= Mark Anthony Jarman =

Canadian fiction writer (born 1955)

Mark Anthony Jarman (born 11 June 1955 in Edmonton, Alberta) is a Canadian fiction writer. Jarman's work includes the novel Salvage King, Ya!, the short story collection Knife Party at the Hotel Europa and the travel book Ireland's Eye.

A graduate of the Iowa Writers' Workshop, Jarman has taught at the University of New Brunswick and the University of Victoria.

Jarman's writing has won the O. Henry Award, the Gold National Magazine Award in nonfiction, the Jack Hodgins Fiction Prize, and has been a finalist for the Journey Prize. Jarman has been awarded the Maclean-Hunter Endowment Award twice.

==Personal life==
Though native to Edmonton, Jarman has travelled extensively across the country and the world, visiting places such as Ireland, the United States and Italy. Jarman's natural interest in literature led him to pursue the craft of writing. Before becoming a teacher, Jarman worked as a truck driver and considered writing as a hobby. His personal interests include skiing, cycling, and hockey. Jarman is also a musician and is part of a local blues band, Toredown.
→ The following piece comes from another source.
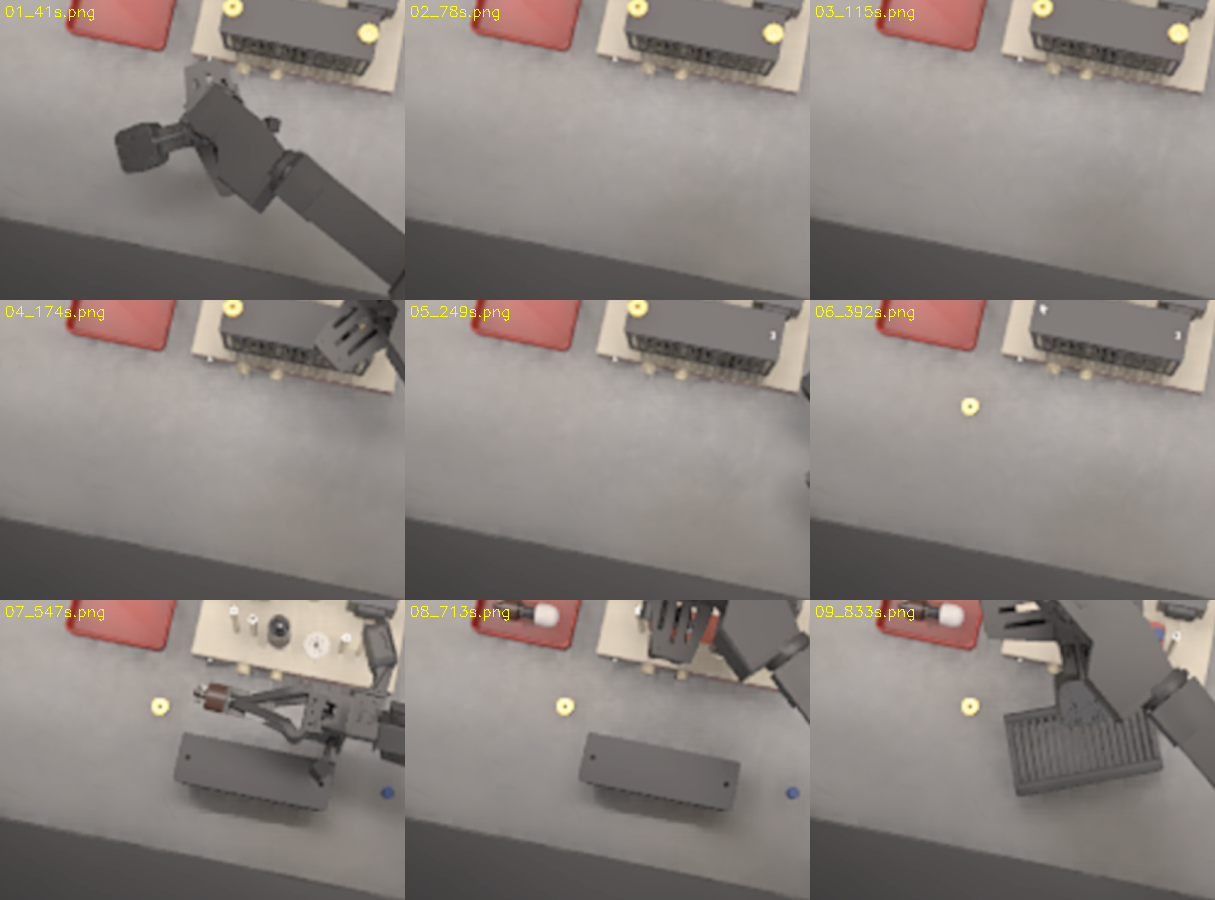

Mark Anthony Jarman is a Yaddo Fellow and has taught at the University of Victoria, the Banff Centre for the Arts, and the University of New Brunswick. He is fiction editor of The Fiddlehead.

==Style of writing==
Jarman credits his style of writing to his experience at the Iowa Writers' Workshop, and cites author Barry Hannah as being a significant influence on his style. Jarman has stated that he prefers writing short stories as he "finds novels cumbersome". Literature critic Steven W. Beattie, on reviewing his short story collection My White Planet, stated that Jarman's writing differentiates from the norm of classic Canadian literature and focuses on "the delirious and courageous use of language to create startling effects".
Jarman's short stories have been known to explore a variety of different themes, including war, crisis and Canadian culture (notably hockey). Beattie, reviewing one of the stories in the My White Planet collection, noted "'A Nation Plays Chopsticks' may be the finest explanation for Canadian's love affair with hockey I've ever read".

==Notable works==
Jarman's books have been received positively, and have won and been nominated for a number of awards. One of his short story collections, 19 Knives, was met with acclaim and chosen as 'book of the year' by The Guardian newspaper. Jarman's writings have also earned him the O. Henry Award and Best American Essays, Gold National Magazine Award in nonfiction and have won the Maclean-Hunter Endowment Award twice. He has also won the Jack Hodgins Fiction Prize, and has been included in The Journey Prize Anthology and Best Canadian Stories. Furthermore, Jarman's Salvage King, Ya! is placed on Amazon Canada's 50 Essential Canadian books as well as number one on their best hockey fiction list.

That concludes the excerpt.